Josh, Andy, TJ, Duncan, Detchar,
In 17791, Dan followed up the observation that COMM control was saturating by doing the most awesome thing - writing a script to identify all times when software limits are reached, by searching for all enabled software limits and then scanning data from those channels to see if 99% of the limit value was exceeded in a given time range.
I asked Duncan Macleod if he could optimize this code and he did. Dmac said: I have a working version that uses multiprocessing and is significantly faster than the original, and I’m pretty sure returns the same result. I have also added functionality to record the segments during which a given channel was saturating its software limit, and write them all to a LIGO_LW XML file.

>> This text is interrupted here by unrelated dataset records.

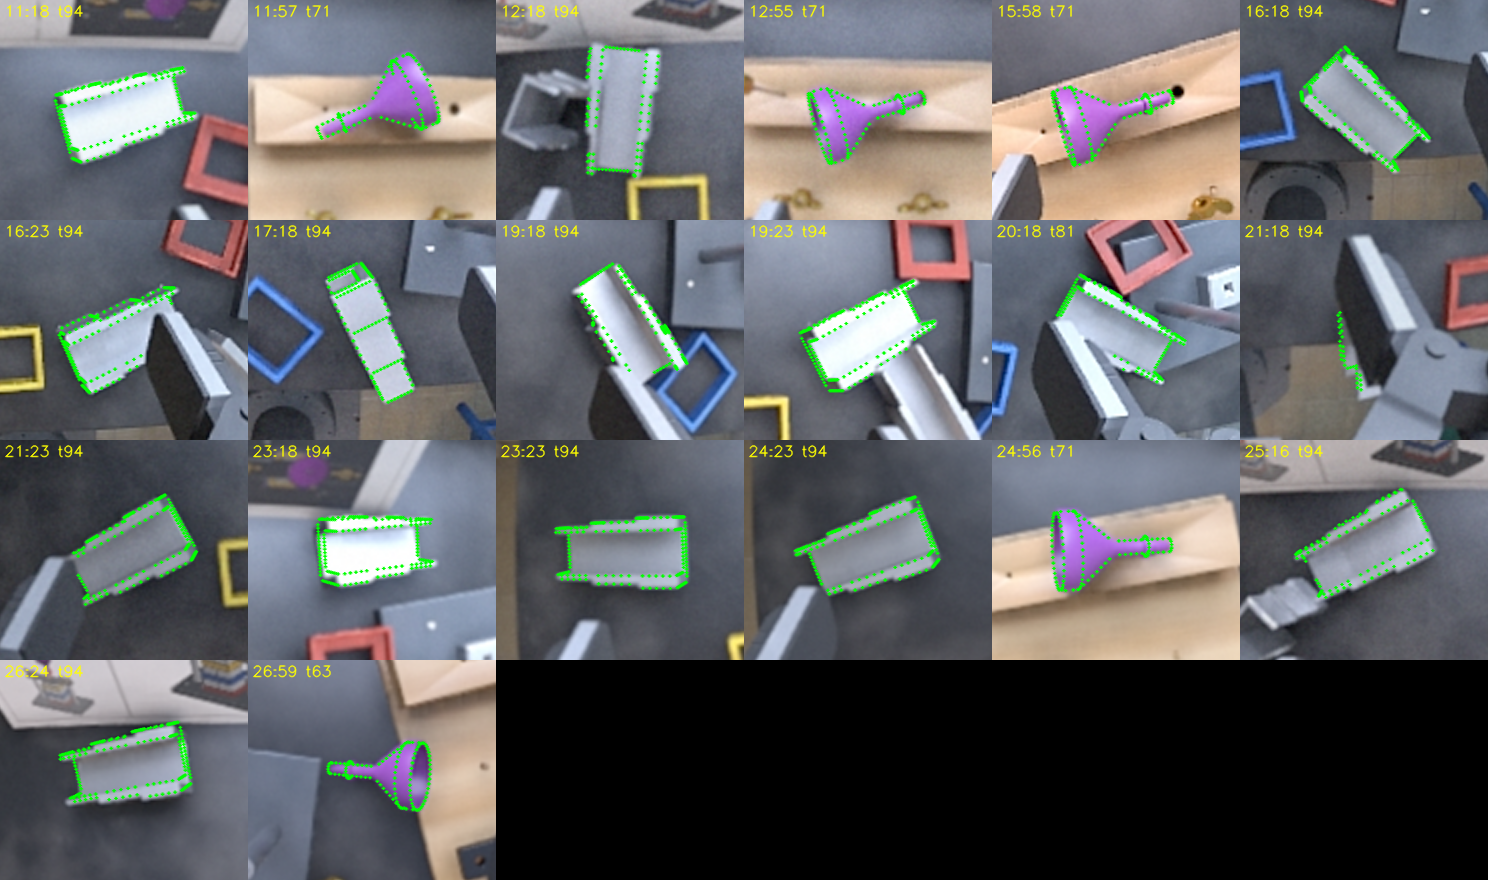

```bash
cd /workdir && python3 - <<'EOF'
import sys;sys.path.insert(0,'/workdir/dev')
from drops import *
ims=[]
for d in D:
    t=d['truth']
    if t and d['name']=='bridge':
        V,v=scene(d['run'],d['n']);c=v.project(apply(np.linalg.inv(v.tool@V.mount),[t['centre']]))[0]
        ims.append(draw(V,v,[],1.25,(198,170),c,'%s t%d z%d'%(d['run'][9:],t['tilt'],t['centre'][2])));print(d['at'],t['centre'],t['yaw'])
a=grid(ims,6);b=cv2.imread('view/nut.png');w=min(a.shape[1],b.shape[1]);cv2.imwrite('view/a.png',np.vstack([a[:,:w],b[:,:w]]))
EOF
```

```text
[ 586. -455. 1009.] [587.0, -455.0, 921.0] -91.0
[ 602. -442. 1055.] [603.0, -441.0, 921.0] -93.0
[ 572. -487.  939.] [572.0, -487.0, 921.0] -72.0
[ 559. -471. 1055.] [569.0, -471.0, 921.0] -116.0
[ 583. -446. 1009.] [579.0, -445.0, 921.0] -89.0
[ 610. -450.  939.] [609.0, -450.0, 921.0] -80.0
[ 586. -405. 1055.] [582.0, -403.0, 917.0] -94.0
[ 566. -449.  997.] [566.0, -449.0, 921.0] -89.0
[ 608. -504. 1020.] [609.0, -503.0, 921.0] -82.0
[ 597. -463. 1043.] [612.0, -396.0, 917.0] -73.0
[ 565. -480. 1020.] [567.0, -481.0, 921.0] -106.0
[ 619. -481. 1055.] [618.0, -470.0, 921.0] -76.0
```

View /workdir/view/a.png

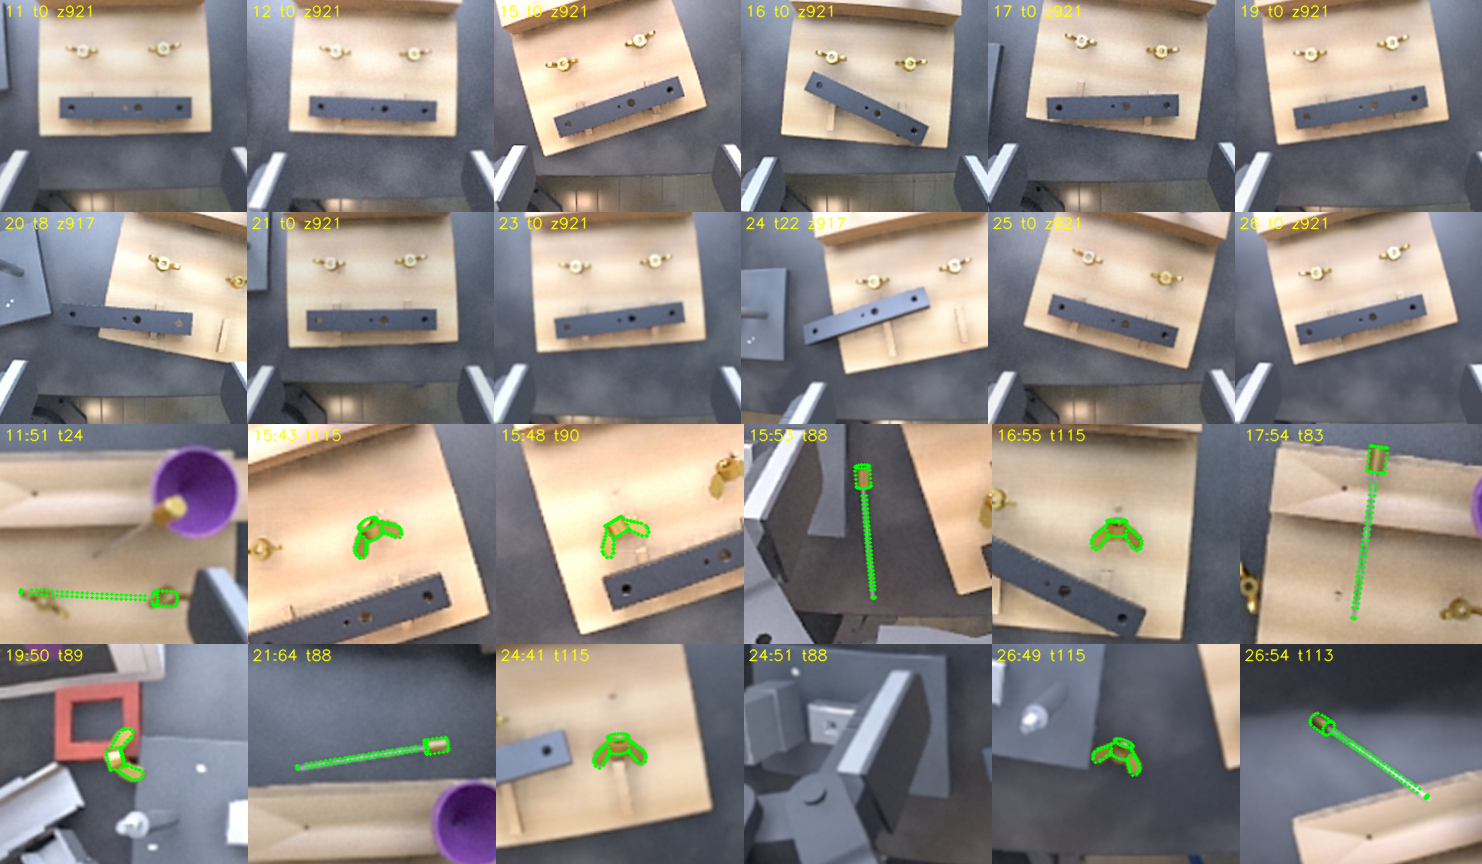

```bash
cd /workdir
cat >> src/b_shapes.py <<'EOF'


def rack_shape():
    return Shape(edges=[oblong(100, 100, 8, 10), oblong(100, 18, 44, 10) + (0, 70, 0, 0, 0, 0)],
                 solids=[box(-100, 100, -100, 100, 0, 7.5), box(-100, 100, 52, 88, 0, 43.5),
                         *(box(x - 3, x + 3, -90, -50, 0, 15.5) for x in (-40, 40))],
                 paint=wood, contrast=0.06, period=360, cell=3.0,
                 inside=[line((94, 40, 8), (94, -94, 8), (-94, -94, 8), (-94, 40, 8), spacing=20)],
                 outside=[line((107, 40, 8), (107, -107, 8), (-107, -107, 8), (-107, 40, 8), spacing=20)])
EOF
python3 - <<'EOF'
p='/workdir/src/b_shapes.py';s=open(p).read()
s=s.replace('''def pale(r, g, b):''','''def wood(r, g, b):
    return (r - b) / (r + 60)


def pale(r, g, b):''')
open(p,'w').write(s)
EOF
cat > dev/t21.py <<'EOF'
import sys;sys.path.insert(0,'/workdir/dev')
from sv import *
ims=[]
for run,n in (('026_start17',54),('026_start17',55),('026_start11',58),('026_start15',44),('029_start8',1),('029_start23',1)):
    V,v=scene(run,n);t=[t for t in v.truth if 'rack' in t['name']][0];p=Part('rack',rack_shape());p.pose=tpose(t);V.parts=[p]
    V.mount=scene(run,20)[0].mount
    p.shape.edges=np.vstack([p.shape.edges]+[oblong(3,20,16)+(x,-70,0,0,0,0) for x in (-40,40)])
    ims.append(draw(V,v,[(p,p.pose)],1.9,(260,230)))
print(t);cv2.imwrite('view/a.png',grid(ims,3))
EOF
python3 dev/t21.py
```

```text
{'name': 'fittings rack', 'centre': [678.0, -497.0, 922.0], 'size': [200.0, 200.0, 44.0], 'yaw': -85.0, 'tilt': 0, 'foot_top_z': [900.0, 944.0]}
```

To test this code, Duncan ran it over the long locked stretch from roughly 9-23 UTC on 5/17/15 (range plot shown in attachment 1). The output XML is attached below.
The primary limit saturations found were, a bunch near the end of the lock (probably after lock loss) and two in the midde of the lock: 1115927164.94, from H1:SUS-ITMX_L2_OLDAMP_P and 1115927158.19 from H1:PSL-ISS_DIGITAL_LOOP. Attachment 3 shows a normalized spectrogram of DARM during the saturation, 4 shows the timeseries of DARM, 5 shows timeseries for H1:PSL-ISS_DIGITAL_LOOP, 6 shows timeseries for the PSL PDB diode first loop intensity stabilization diode, 7 shows a saturation in H1:SUS-ITMX_L2_OLDAMP_P at nearly the same time (which is real, but doesn't have a big noticeable effect in DARM), 8 is a saturation counter from the PSL that finds this time equally well.
We plan to run this script for each lock stretch from now on to produce DQ segments and identify times when channels are hitting their software limits.